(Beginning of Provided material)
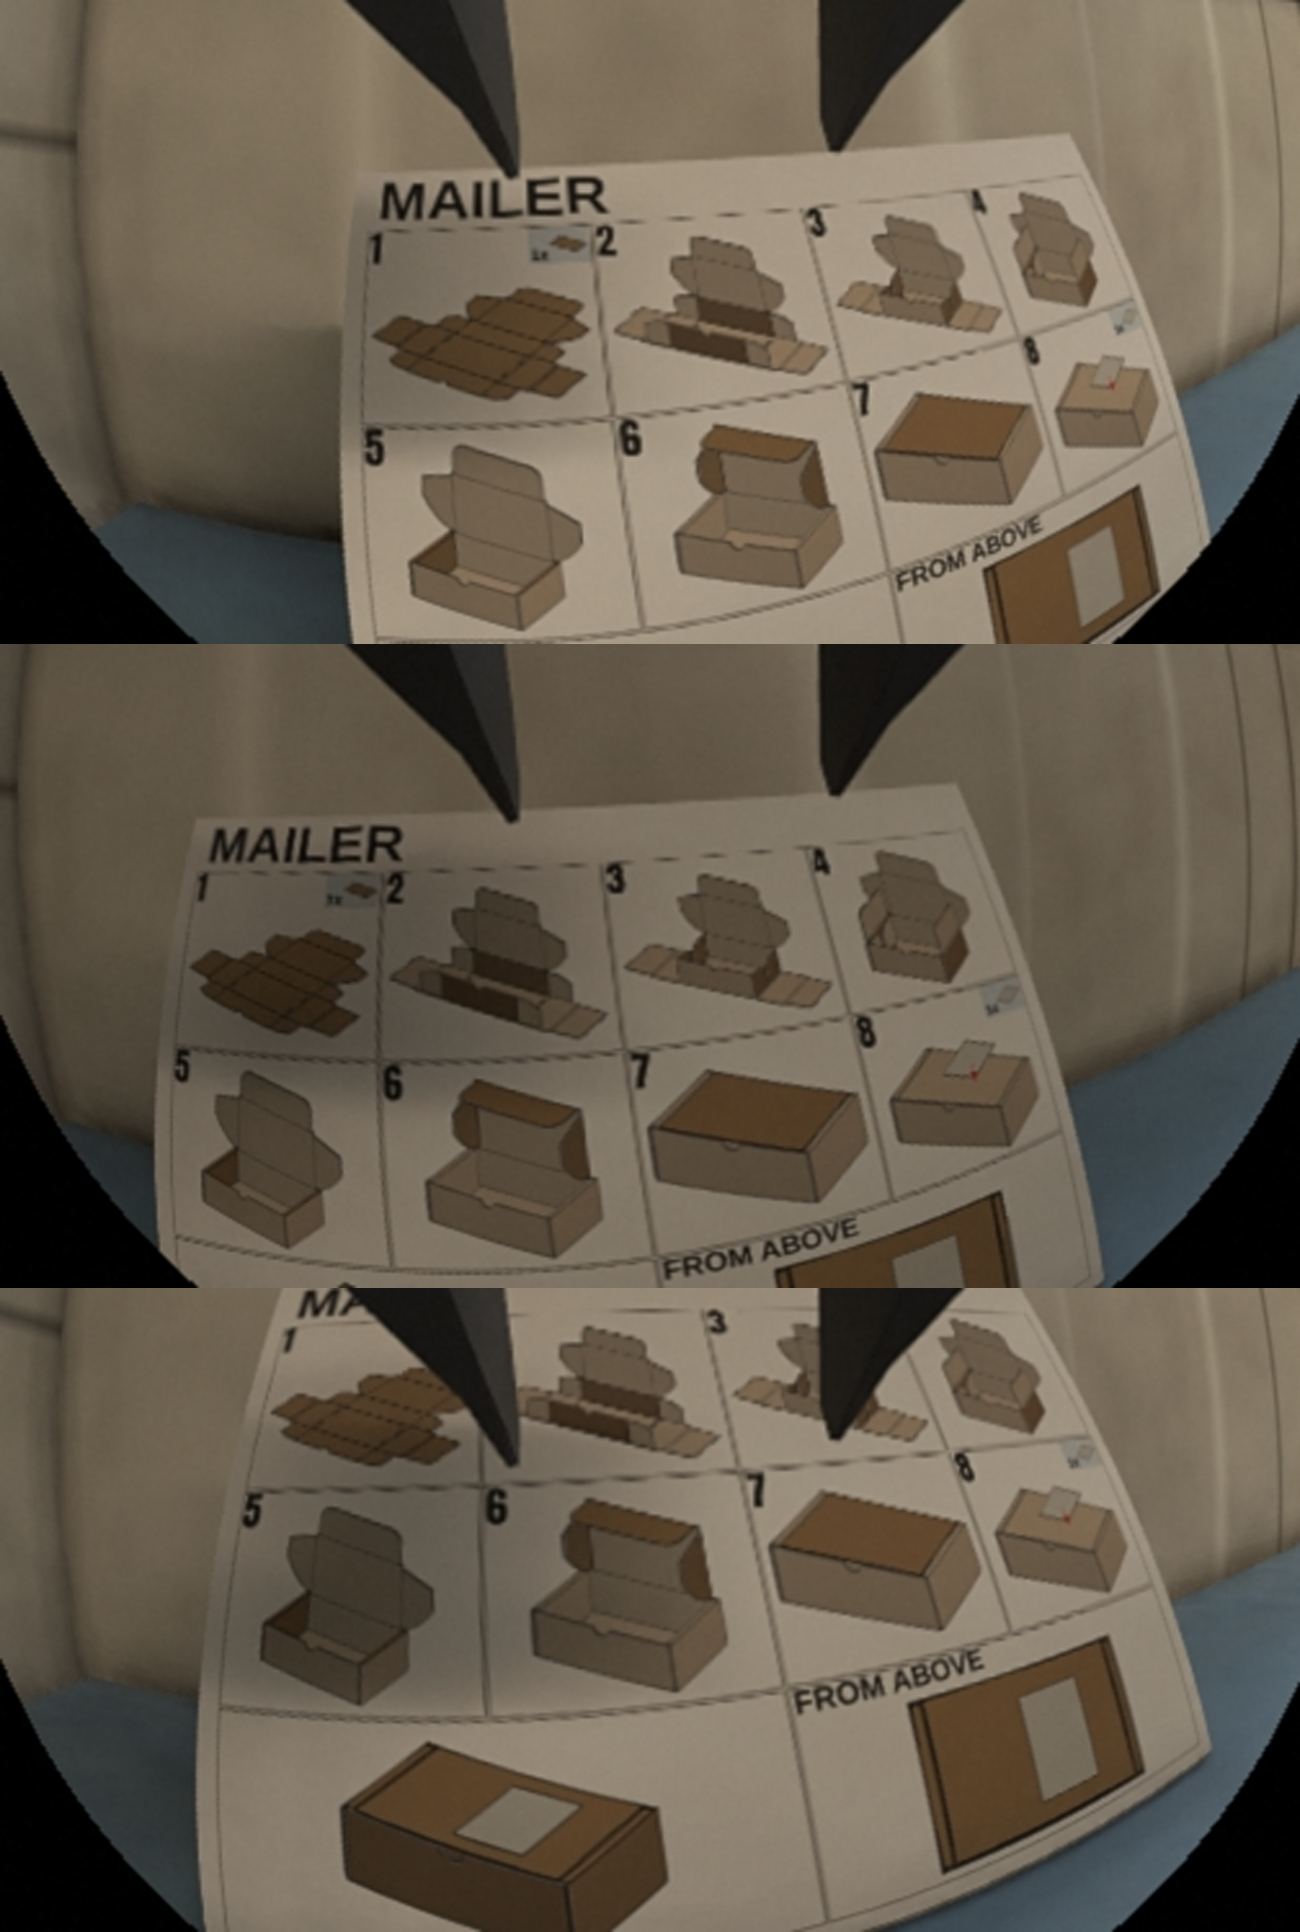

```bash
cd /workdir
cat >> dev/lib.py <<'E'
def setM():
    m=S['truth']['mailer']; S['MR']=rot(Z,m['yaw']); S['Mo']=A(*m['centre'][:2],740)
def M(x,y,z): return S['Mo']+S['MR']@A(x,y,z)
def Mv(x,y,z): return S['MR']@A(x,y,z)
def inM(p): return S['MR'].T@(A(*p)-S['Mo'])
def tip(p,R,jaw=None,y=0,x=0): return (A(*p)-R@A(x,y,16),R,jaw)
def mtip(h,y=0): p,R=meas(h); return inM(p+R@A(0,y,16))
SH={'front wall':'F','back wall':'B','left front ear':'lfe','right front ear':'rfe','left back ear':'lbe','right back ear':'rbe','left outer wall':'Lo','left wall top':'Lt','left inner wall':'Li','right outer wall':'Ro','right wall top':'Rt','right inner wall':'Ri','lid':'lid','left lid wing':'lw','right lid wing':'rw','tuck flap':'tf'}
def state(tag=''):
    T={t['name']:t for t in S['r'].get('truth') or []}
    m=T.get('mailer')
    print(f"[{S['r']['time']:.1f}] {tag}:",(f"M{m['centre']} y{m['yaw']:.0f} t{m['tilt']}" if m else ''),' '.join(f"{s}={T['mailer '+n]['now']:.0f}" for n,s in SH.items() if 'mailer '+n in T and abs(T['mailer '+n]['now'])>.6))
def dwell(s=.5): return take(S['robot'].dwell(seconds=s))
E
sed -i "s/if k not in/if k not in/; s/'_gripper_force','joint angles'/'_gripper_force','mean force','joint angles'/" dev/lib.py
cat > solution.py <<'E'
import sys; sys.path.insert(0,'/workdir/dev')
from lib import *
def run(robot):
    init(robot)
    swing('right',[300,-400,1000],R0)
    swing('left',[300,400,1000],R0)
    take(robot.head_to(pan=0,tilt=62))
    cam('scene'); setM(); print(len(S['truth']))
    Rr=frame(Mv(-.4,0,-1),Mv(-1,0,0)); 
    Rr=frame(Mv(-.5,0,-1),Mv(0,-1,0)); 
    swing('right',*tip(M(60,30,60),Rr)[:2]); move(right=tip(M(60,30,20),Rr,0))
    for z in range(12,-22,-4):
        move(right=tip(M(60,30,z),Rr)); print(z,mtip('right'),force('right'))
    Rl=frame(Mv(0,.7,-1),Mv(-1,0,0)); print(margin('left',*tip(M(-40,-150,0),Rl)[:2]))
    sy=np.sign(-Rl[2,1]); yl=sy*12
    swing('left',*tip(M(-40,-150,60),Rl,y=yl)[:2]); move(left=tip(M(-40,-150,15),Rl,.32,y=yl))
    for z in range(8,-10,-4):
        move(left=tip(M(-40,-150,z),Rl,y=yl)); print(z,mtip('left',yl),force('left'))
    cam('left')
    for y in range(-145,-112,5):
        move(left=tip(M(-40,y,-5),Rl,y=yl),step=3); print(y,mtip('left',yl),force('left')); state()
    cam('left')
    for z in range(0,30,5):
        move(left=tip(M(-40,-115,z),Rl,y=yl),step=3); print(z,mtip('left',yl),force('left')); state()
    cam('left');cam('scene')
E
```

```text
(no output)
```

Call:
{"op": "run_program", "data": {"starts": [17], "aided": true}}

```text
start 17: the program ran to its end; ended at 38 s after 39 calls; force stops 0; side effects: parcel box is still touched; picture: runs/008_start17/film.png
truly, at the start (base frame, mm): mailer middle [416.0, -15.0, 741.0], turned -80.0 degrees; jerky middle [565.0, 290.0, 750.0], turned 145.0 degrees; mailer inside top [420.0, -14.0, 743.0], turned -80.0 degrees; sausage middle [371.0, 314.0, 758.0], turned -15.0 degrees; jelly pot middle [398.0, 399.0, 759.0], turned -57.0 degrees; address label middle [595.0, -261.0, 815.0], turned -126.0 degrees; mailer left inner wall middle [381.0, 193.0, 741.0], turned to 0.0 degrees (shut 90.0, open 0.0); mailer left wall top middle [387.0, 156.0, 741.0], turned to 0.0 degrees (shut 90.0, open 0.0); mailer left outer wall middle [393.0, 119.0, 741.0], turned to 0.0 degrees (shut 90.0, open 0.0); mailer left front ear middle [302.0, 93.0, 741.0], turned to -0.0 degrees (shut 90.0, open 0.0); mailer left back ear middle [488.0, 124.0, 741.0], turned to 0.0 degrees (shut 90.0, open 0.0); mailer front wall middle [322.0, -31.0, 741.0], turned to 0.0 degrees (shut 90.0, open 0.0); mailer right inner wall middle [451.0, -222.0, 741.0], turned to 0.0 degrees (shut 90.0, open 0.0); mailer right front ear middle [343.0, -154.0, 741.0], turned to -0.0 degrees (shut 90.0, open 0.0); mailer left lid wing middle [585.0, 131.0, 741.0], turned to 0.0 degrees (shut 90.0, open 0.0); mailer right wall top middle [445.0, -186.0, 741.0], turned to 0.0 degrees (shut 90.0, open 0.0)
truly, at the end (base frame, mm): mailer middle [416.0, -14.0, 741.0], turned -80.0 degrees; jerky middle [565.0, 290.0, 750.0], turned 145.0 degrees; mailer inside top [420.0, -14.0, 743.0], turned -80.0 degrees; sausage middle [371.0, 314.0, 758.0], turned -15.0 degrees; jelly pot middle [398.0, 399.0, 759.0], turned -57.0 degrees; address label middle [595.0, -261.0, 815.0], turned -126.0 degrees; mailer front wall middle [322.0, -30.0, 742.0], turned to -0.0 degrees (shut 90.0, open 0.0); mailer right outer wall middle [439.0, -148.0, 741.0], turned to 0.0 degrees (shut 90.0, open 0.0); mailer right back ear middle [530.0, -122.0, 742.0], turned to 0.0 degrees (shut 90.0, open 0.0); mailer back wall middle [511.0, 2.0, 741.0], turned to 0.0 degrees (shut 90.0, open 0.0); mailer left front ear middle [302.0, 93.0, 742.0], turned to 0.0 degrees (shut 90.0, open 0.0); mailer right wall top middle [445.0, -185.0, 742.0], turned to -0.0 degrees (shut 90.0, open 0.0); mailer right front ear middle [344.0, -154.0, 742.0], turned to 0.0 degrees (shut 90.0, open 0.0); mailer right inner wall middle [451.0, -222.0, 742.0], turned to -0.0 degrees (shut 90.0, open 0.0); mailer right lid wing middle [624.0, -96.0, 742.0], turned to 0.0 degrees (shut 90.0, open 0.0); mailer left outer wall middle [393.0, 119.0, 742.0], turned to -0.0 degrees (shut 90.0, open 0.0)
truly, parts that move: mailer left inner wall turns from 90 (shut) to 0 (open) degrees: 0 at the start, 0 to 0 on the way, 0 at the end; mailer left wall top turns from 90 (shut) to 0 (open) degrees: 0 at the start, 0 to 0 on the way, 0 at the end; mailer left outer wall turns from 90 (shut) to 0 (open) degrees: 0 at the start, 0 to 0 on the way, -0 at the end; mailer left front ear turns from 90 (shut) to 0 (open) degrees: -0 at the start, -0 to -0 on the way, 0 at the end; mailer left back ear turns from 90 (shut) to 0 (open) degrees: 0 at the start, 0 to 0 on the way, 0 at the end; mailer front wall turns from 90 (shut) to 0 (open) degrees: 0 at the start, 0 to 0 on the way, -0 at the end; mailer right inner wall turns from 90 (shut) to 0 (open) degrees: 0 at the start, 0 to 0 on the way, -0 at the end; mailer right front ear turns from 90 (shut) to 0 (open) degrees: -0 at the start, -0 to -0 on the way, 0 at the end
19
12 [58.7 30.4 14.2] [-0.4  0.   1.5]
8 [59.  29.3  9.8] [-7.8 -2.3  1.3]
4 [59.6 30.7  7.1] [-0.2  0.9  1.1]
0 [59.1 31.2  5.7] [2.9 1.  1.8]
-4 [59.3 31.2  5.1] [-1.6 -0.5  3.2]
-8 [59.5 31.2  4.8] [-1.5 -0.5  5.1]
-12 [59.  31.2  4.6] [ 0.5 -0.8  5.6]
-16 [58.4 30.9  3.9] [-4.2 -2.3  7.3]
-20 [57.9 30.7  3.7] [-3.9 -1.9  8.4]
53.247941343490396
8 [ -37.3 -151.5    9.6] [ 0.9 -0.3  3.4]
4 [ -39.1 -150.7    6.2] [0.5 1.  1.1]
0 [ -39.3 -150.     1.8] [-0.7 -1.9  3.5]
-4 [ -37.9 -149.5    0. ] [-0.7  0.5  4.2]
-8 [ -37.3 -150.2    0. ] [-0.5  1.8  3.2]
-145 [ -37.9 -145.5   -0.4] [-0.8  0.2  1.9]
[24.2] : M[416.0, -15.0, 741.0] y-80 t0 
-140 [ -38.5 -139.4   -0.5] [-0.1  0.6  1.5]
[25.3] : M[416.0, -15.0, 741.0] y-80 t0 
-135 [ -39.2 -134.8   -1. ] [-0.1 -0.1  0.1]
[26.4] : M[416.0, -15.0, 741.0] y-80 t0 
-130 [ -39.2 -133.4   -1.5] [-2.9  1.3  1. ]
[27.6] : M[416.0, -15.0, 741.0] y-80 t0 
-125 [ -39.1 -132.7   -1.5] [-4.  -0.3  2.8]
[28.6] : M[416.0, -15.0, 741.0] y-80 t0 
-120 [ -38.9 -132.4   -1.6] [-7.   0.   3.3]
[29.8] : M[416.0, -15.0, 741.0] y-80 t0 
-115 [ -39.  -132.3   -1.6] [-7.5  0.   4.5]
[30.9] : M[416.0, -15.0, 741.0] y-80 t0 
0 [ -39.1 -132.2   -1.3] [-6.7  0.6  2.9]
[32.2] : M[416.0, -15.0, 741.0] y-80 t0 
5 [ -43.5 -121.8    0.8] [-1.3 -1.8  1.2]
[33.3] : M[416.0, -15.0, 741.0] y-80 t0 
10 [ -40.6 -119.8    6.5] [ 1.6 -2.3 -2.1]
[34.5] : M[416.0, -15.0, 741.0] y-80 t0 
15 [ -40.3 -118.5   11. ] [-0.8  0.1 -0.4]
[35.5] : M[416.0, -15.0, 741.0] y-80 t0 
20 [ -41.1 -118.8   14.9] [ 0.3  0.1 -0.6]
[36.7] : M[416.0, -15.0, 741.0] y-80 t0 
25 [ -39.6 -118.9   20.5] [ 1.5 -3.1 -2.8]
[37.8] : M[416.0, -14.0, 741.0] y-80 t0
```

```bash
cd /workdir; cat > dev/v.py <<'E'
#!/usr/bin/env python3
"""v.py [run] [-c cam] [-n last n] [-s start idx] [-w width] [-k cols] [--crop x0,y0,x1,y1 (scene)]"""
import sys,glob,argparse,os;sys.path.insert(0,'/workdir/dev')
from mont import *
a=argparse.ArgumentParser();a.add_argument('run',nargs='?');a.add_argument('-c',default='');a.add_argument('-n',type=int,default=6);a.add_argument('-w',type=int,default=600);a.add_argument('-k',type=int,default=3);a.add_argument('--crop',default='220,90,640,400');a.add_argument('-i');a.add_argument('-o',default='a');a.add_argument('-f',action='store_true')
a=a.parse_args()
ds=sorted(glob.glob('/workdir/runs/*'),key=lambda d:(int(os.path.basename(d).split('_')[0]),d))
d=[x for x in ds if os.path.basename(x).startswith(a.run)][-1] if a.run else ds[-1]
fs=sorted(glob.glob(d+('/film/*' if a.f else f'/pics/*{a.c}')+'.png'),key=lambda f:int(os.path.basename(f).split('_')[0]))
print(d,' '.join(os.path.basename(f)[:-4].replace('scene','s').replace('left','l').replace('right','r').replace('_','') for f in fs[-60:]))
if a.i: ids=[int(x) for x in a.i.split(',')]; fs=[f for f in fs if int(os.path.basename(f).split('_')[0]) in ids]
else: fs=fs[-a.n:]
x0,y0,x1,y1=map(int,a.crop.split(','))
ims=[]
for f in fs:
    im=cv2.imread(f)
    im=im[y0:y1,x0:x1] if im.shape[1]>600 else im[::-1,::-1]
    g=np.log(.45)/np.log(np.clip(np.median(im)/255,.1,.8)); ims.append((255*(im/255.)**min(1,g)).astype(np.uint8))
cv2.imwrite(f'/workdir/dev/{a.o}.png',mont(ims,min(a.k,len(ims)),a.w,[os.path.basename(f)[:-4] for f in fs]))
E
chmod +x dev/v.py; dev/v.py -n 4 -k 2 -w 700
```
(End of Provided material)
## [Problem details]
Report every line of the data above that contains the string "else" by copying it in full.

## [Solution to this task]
    print(f"[{S['r']['time']:.1f}] {tag}:",(f"M{m['centre']} y{m['yaw']:.0f} t{m['tilt']}" if m else ''),' '.join(f"{s}={T['mailer '+n]['now']:.0f}" for n,s in SH.items() if 'mailer '+n in T and abs(T['mailer '+n]['now'])>.6))
d=[x for x in ds if os.path.basename(x).startswith(a.run)][-1] if a.run else ds[-1]
fs=sorted(glob.glob(d+('/film/*' if a.f else f'/pics/*{a.c}')+'.png'),key=lambda f:int(os.path.basename(f).split('_')[0]))
else: fs=fs[-a.n:]
    im=im[y0:y1,x0:x1] if im.shape[1]>600 else im[::-1,::-1]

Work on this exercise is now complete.